- Native name: چوزيف مرعى
- Church: Maronite Church
- Diocese: Eparchy of Cairo
- In office: 24 August 1972 – 5 June 1989
- Predecessor: Pietro Dib
- Successor: Joseph Dergham

Orders
- Ordination: 13 July 1936
- Consecration: 26 August 1972 by Paul Peter Meouchi

Personal details
- Born: 18 January 1912 Mrayjat [ar] (west of Makseh), Damascus Sanjak, Vilayet of Syria, Ottoman Empire
- Died: 30 March 2006 (aged 94)

= Joseph Merhi =

Egyptian bishop (1912–2006)

Joseph Merhi, CML (18 January 1912 in Mreijat – 30 March 2006) was an Egyptian Maronite Bishop of the Maronite Catholic Eparchy of Cairo in Egypt.

==Life==

Joseph Merhi entered into the Congregation of Maronite Lebanese Missionaries and received his priestly ordination on 13 July 1936.

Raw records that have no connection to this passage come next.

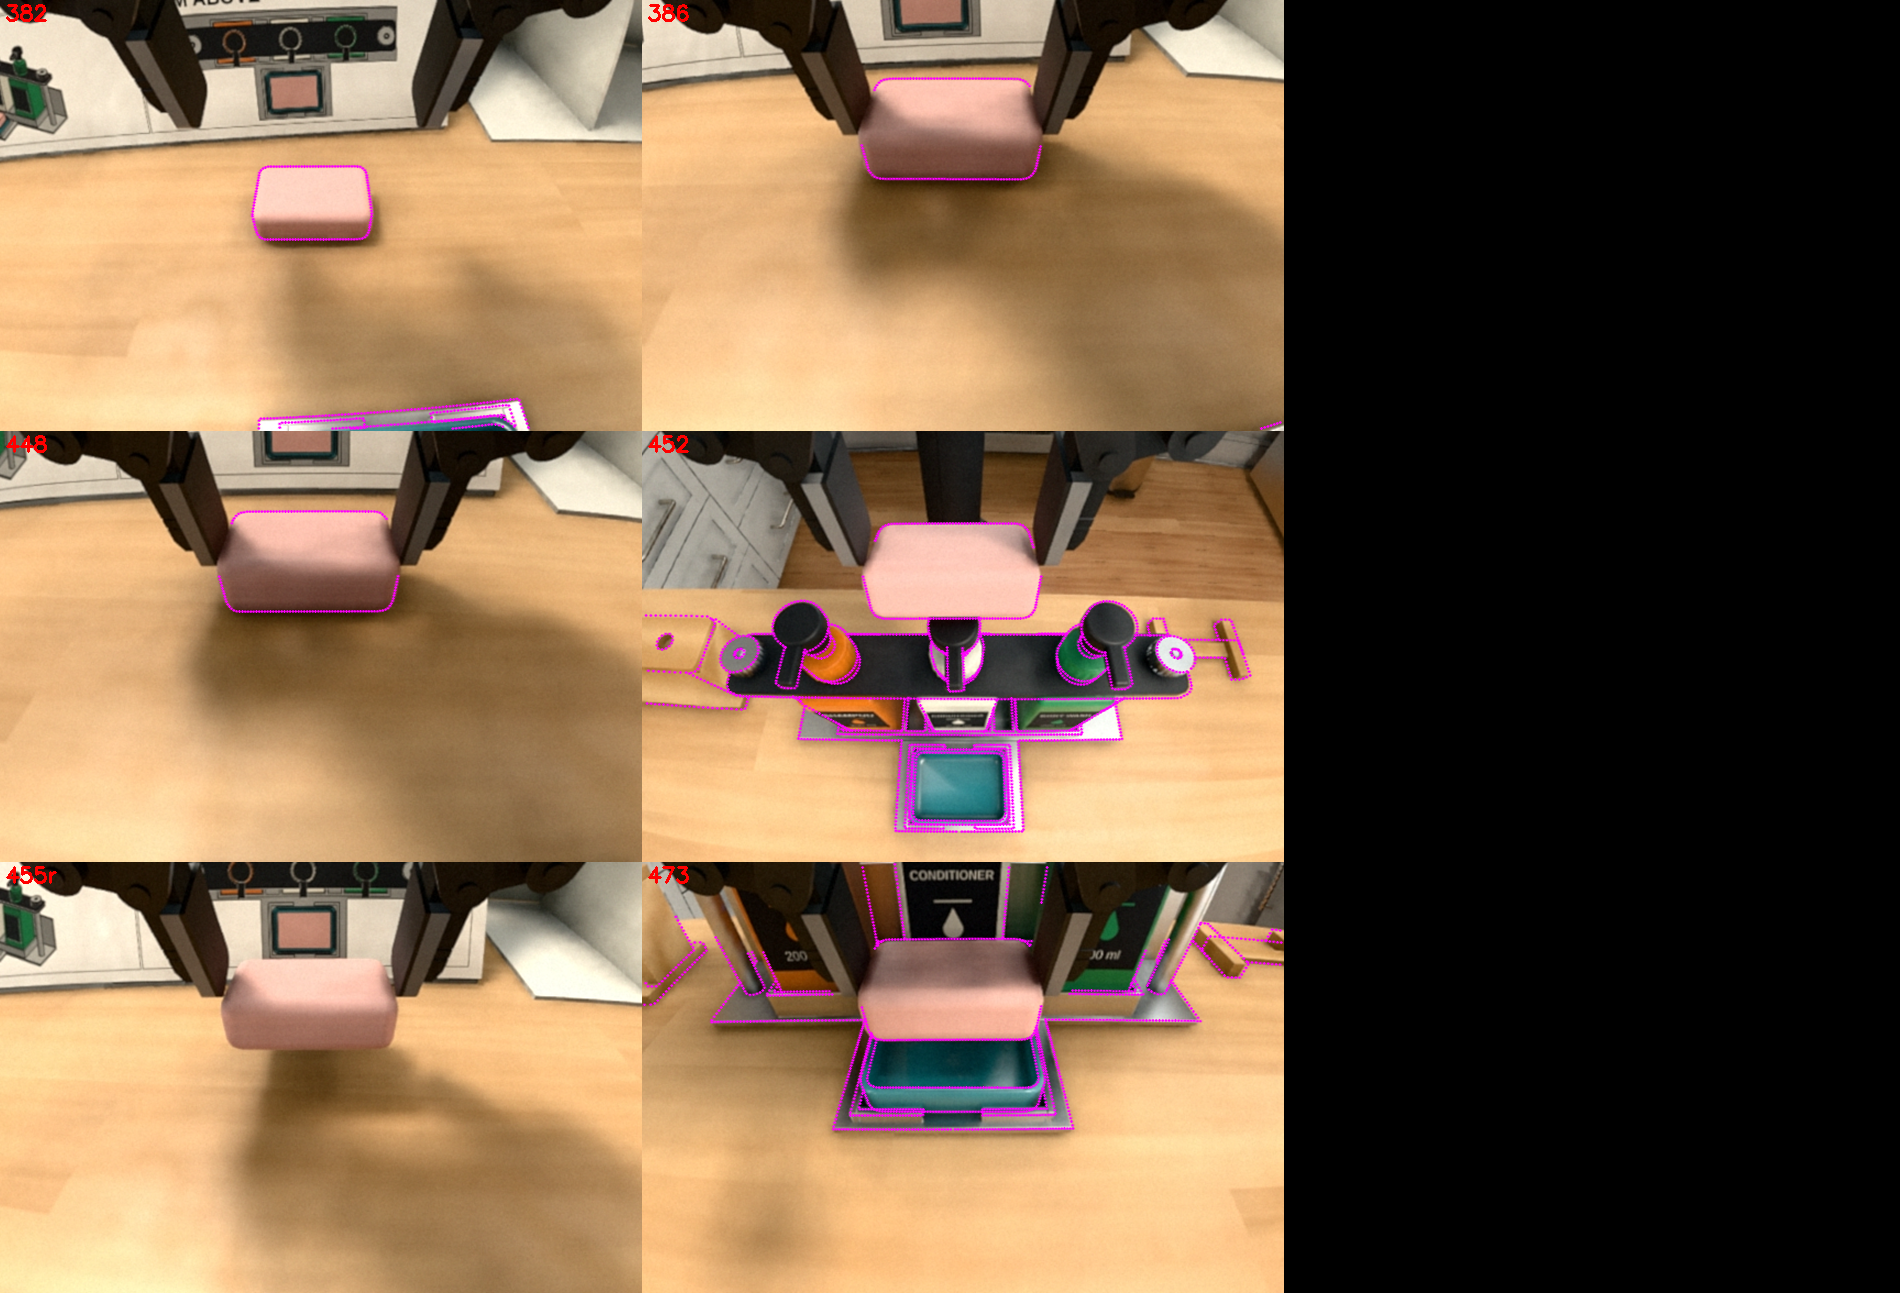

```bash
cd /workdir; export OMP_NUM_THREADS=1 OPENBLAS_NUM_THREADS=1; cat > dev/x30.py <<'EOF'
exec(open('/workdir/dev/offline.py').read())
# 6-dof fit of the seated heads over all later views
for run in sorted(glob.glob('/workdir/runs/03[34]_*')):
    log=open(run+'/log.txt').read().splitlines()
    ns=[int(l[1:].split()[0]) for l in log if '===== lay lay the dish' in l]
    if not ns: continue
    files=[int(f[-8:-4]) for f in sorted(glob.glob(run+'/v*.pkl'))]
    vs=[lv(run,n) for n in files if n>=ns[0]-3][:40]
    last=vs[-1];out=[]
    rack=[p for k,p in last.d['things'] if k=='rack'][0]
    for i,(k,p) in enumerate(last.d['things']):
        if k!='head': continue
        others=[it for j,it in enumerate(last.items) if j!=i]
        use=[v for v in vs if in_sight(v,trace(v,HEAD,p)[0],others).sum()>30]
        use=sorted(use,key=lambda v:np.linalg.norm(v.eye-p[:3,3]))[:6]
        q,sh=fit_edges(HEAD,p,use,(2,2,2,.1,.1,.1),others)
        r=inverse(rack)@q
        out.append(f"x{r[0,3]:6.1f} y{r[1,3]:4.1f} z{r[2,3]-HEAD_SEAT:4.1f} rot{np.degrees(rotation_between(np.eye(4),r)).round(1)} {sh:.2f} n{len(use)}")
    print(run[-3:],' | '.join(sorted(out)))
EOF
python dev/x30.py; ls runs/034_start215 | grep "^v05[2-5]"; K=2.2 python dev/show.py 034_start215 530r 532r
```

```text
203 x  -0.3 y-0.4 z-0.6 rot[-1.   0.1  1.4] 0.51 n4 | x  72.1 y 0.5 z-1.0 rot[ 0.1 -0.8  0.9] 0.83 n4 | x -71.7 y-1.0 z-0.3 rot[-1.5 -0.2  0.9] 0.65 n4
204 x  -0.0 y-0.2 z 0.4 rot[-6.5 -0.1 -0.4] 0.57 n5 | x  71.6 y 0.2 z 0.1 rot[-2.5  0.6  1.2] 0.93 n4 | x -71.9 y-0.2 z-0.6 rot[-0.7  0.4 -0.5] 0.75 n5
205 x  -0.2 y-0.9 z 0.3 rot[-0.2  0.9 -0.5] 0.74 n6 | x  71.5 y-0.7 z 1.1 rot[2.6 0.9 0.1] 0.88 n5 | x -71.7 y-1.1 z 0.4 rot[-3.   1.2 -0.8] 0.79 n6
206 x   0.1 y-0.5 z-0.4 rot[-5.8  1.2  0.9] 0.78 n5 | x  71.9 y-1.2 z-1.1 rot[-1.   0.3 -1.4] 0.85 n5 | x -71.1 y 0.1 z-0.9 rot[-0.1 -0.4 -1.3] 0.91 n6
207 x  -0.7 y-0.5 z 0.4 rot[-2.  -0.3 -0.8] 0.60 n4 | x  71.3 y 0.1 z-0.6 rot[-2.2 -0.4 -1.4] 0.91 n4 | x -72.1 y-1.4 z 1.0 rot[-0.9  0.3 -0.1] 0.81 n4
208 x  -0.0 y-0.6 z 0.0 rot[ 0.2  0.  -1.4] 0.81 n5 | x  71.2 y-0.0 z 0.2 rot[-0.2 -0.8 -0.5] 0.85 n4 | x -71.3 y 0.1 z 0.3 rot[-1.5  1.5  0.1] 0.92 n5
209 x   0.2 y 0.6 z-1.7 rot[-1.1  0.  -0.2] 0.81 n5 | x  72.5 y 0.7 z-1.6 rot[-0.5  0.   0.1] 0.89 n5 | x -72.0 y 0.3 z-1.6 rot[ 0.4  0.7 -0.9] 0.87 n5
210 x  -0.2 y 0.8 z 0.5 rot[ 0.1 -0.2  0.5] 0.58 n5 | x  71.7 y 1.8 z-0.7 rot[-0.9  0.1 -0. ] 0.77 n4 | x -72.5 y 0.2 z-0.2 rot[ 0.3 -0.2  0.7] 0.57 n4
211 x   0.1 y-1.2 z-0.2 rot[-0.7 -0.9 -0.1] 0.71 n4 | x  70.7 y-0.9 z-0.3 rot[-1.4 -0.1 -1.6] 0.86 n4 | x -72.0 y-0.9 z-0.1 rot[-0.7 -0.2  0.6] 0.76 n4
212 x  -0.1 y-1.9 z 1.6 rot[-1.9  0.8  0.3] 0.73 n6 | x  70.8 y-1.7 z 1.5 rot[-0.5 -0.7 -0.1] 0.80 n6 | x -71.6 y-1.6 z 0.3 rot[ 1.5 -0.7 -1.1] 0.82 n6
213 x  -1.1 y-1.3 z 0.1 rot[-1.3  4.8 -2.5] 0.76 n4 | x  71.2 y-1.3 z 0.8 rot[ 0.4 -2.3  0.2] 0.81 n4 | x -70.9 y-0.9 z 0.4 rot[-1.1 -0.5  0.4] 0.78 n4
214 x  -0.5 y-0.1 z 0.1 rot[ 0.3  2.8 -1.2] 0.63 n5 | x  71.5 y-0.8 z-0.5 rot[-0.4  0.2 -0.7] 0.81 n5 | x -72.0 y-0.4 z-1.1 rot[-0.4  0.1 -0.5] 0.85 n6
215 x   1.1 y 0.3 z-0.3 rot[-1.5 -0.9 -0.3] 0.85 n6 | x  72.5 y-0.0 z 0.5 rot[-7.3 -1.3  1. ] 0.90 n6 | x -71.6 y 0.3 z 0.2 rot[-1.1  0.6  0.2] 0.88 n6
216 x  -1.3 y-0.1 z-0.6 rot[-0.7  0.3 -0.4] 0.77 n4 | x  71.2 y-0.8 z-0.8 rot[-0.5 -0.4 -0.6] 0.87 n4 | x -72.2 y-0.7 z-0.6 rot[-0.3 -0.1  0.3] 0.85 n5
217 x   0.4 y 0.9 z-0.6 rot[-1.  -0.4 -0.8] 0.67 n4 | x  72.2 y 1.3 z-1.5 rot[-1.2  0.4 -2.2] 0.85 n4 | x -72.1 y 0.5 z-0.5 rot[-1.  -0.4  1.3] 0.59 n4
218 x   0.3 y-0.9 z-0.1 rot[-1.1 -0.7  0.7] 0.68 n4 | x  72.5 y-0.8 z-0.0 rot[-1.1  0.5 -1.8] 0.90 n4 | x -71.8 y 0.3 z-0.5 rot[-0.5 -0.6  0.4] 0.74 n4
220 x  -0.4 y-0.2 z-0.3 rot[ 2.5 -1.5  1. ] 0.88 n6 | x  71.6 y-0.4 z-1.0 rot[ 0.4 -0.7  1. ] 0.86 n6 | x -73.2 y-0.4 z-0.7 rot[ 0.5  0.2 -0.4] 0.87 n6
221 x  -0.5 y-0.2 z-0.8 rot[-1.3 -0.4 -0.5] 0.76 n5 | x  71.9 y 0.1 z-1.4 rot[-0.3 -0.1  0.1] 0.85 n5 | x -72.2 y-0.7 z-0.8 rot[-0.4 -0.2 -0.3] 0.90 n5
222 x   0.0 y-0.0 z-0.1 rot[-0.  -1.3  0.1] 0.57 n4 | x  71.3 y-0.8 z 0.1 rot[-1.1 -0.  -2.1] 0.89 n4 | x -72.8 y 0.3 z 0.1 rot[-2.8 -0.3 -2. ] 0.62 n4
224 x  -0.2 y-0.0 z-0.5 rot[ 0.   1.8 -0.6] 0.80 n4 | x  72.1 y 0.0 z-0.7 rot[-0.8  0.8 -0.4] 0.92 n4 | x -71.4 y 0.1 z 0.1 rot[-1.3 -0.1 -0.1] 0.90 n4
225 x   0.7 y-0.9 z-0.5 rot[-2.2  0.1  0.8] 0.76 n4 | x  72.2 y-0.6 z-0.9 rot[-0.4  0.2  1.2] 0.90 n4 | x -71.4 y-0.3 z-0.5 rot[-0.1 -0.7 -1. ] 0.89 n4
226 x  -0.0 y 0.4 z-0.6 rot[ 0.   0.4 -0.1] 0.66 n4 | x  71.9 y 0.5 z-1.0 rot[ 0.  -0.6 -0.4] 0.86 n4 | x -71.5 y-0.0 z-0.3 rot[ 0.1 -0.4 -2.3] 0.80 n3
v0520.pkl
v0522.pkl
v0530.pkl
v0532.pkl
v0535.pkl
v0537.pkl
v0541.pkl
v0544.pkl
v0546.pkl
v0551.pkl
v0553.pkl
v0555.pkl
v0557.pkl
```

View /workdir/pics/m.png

On 24 August 1972, Pope Paul VI appointed him bishop of the Eparchy of Cairo for the Maronites. His episcopal ordination was performed on 26 August 1972 by Maronite Patriarch of Antioch Paul Peter Meouchi; his co-consecrators were Nasrallah Boutros Sfeir, Titular bishop of Tarsus dei Maroniti and Archbishop Ignace Abdo Khalifé, Titutar Archbishop of Apamea in Syria dei Maroniti.

As usual in his church, he made his retirement for the completion of his 75th birthday on 5 June 1989.

On 30 March 2006, Emeritus Bishop Merhi died.